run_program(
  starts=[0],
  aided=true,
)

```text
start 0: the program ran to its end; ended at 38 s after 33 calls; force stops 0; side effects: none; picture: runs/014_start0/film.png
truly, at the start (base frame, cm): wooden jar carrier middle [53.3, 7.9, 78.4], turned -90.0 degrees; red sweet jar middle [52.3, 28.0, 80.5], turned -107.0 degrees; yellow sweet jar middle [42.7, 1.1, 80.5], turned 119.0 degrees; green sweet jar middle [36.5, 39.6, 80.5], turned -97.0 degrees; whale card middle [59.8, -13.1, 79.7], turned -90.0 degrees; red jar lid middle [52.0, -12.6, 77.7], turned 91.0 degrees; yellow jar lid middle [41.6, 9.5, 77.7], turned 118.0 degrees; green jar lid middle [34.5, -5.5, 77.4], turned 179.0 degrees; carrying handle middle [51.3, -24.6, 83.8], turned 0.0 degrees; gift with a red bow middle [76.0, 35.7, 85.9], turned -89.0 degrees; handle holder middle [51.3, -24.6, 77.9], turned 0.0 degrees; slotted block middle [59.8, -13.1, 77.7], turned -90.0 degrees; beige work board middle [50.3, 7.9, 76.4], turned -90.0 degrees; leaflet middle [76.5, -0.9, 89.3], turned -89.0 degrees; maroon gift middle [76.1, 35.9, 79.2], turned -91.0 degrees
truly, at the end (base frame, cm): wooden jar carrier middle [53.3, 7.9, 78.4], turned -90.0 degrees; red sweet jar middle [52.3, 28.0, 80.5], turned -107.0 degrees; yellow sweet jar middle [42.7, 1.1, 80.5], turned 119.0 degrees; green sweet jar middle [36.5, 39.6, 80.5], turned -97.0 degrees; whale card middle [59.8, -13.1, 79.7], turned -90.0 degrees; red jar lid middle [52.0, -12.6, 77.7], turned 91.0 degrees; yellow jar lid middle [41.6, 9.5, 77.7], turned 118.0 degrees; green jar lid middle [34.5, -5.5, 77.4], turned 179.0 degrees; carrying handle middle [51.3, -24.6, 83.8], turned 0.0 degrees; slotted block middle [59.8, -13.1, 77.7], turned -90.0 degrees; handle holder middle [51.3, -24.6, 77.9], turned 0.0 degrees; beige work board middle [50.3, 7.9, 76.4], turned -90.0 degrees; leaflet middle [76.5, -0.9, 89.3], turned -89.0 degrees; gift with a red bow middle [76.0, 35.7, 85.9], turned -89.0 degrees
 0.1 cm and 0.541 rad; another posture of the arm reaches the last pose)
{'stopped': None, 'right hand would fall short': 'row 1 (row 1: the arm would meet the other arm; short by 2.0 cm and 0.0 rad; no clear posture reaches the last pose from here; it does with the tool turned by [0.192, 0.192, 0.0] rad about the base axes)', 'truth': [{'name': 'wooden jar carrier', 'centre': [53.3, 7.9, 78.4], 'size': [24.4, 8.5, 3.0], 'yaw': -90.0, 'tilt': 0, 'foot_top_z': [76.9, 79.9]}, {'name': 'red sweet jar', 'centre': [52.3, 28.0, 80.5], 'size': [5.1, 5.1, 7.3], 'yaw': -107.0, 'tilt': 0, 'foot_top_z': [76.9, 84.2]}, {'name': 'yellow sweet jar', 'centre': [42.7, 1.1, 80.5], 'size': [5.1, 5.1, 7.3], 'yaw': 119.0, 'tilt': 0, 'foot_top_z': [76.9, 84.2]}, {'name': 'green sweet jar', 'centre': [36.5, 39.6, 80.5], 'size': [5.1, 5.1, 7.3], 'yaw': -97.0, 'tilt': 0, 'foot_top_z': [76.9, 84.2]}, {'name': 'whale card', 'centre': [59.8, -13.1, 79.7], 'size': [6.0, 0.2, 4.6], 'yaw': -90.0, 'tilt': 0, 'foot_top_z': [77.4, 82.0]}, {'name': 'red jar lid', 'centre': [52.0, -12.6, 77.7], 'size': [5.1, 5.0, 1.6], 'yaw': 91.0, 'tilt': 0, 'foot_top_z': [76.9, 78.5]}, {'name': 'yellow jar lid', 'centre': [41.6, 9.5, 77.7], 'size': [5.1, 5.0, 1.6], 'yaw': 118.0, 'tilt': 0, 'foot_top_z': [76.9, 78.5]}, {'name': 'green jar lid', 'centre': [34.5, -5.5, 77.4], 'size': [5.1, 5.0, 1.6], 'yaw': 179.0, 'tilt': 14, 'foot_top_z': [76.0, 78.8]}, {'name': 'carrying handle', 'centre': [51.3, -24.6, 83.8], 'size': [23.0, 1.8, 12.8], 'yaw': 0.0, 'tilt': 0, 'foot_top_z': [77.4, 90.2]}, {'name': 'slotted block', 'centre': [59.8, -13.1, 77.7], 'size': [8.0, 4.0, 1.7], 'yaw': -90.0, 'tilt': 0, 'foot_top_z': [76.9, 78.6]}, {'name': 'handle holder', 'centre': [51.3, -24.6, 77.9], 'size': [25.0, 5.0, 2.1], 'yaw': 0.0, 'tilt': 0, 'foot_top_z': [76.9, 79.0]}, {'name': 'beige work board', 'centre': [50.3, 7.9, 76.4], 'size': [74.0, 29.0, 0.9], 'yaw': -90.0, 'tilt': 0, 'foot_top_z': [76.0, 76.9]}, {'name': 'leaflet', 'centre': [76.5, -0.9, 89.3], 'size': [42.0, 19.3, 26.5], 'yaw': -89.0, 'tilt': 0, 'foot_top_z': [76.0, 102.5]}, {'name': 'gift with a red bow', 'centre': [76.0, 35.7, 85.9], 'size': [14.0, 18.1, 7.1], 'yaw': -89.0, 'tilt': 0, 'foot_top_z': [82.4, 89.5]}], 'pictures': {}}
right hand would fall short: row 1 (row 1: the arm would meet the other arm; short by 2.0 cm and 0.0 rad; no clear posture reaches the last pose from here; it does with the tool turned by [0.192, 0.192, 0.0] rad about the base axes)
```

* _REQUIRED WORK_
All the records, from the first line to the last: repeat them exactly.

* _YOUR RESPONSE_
run_program(
  starts=[0],
  aided=true,
)

```text
start 0: the program ran to its end; ended at 38 s after 33 calls; force stops 0; side effects: none; picture: runs/014_start0/film.png
truly, at the start (base frame, cm): wooden jar carrier middle [53.3, 7.9, 78.4], turned -90.0 degrees; red sweet jar middle [52.3, 28.0, 80.5], turned -107.0 degrees; yellow sweet jar middle [42.7, 1.1, 80.5], turned 119.0 degrees; green sweet jar middle [36.5, 39.6, 80.5], turned -97.0 degrees; whale card middle [59.8, -13.1, 79.7], turned -90.0 degrees; red jar lid middle [52.0, -12.6, 77.7], turned 91.0 degrees; yellow jar lid middle [41.6, 9.5, 77.7], turned 118.0 degrees; green jar lid middle [34.5, -5.5, 77.4], turned 179.0 degrees; carrying handle middle [51.3, -24.6, 83.8], turned 0.0 degrees; gift with a red bow middle [76.0, 35.7, 85.9], turned -89.0 degrees; handle holder middle [51.3, -24.6, 77.9], turned 0.0 degrees; slotted block middle [59.8, -13.1, 77.7], turned -90.0 degrees; beige work board middle [50.3, 7.9, 76.4], turned -90.0 degrees; leaflet middle [76.5, -0.9, 89.3], turned -89.0 degrees; maroon gift middle [76.1, 35.9, 79.2], turned -91.0 degrees
truly, at the end (base frame, cm): wooden jar carrier middle [53.3, 7.9, 78.4], turned -90.0 degrees; red sweet jar middle [52.3, 28.0, 80.5], turned -107.0 degrees; yellow sweet jar middle [42.7, 1.1, 80.5], turned 119.0 degrees; green sweet jar middle [36.5, 39.6, 80.5], turned -97.0 degrees; whale card middle [59.8, -13.1, 79.7], turned -90.0 degrees; red jar lid middle [52.0, -12.6, 77.7], turned 91.0 degrees; yellow jar lid middle [41.6, 9.5, 77.7], turned 118.0 degrees; green jar lid middle [34.5, -5.5, 77.4], turned 179.0 degrees; carrying handle middle [51.3, -24.6, 83.8], turned 0.0 degrees; slotted block middle [59.8, -13.1, 77.7], turned -90.0 degrees; handle holder middle [51.3, -24.6, 77.9], turned 0.0 degrees; beige work board middle [50.3, 7.9, 76.4], turned -90.0 degrees; leaflet middle [76.5, -0.9, 89.3], turned -89.0 degrees; gift with a red bow middle [76.0, 35.7, 85.9], turned -89.0 degrees
 0.1 cm and 0.541 rad; another posture of the arm reaches the last pose)
{'stopped': None, 'right hand would fall short': 'row 1 (row 1: the arm would meet the other arm; short by 2.0 cm and 0.0 rad; no clear posture reaches the last pose from here; it does with the tool turned by [0.192, 0.192, 0.0] rad about the base axes)', 'truth': [{'name': 'wooden jar carrier', 'centre': [53.3, 7.9, 78.4], 'size': [24.4, 8.5, 3.0], 'yaw': -90.0, 'tilt': 0, 'foot_top_z': [76.9, 79.9]}, {'name': 'red sweet jar', 'centre': [52.3, 28.0, 80.5], 'size': [5.1, 5.1, 7.3], 'yaw': -107.0, 'tilt': 0, 'foot_top_z': [76.9, 84.2]}, {'name': 'yellow sweet jar', 'centre': [42.7, 1.1, 80.5], 'size': [5.1, 5.1, 7.3], 'yaw': 119.0, 'tilt': 0, 'foot_top_z': [76.9, 84.2]}, {'name': 'green sweet jar', 'centre': [36.5, 39.6, 80.5], 'size': [5.1, 5.1, 7.3], 'yaw': -97.0, 'tilt': 0, 'foot_top_z': [76.9, 84.2]}, {'name': 'whale card', 'centre': [59.8, -13.1, 79.7], 'size': [6.0, 0.2, 4.6], 'yaw': -90.0, 'tilt': 0, 'foot_top_z': [77.4, 82.0]}, {'name': 'red jar lid', 'centre': [52.0, -12.6, 77.7], 'size': [5.1, 5.0, 1.6], 'yaw': 91.0, 'tilt': 0, 'foot_top_z': [76.9, 78.5]}, {'name': 'yellow jar lid', 'centre': [41.6, 9.5, 77.7], 'size': [5.1, 5.0, 1.6], 'yaw': 118.0, 'tilt': 0, 'foot_top_z': [76.9, 78.5]}, {'name': 'green jar lid', 'centre': [34.5, -5.5, 77.4], 'size': [5.1, 5.0, 1.6], 'yaw': 179.0, 'tilt': 14, 'foot_top_z': [76.0, 78.8]}, {'name': 'carrying handle', 'centre': [51.3, -24.6, 83.8], 'size': [23.0, 1.8, 12.8], 'yaw': 0.0, 'tilt': 0, 'foot_top_z': [77.4, 90.2]}, {'name': 'slotted block', 'centre': [59.8, -13.1, 77.7], 'size': [8.0, 4.0, 1.7], 'yaw': -90.0, 'tilt': 0, 'foot_top_z': [76.9, 78.6]}, {'name': 'handle holder', 'centre': [51.3, -24.6, 77.9], 'size': [25.0, 5.0, 2.1], 'yaw': 0.0, 'tilt': 0, 'foot_top_z': [76.9, 79.0]}, {'name': 'beige work board', 'centre': [50.3, 7.9, 76.4], 'size': [74.0, 29.0, 0.9], 'yaw': -90.0, 'tilt': 0, 'foot_top_z': [76.0, 76.9]}, {'name': 'leaflet', 'centre': [76.5, -0.9, 89.3], 'size': [42.0, 19.3, 26.5], 'yaw': -89.0, 'tilt': 0, 'foot_top_z': [76.0, 102.5]}, {'name': 'gift with a red bow', 'centre': [76.0, 35.7, 85.9], 'size': [14.0, 18.1, 7.1], 'yaw': -89.0, 'tilt': 0, 'foot_top_z': [82.4, 89.5]}], 'pictures': {}}
right hand would fall short: row 1 (row 1: the arm would meet the other arm; short by 2.0 cm and 0.0 rad; no clear posture reaches the last pose from here; it does with the tool turned by [0.192, 0.192, 0.0] rad about the base axes)
```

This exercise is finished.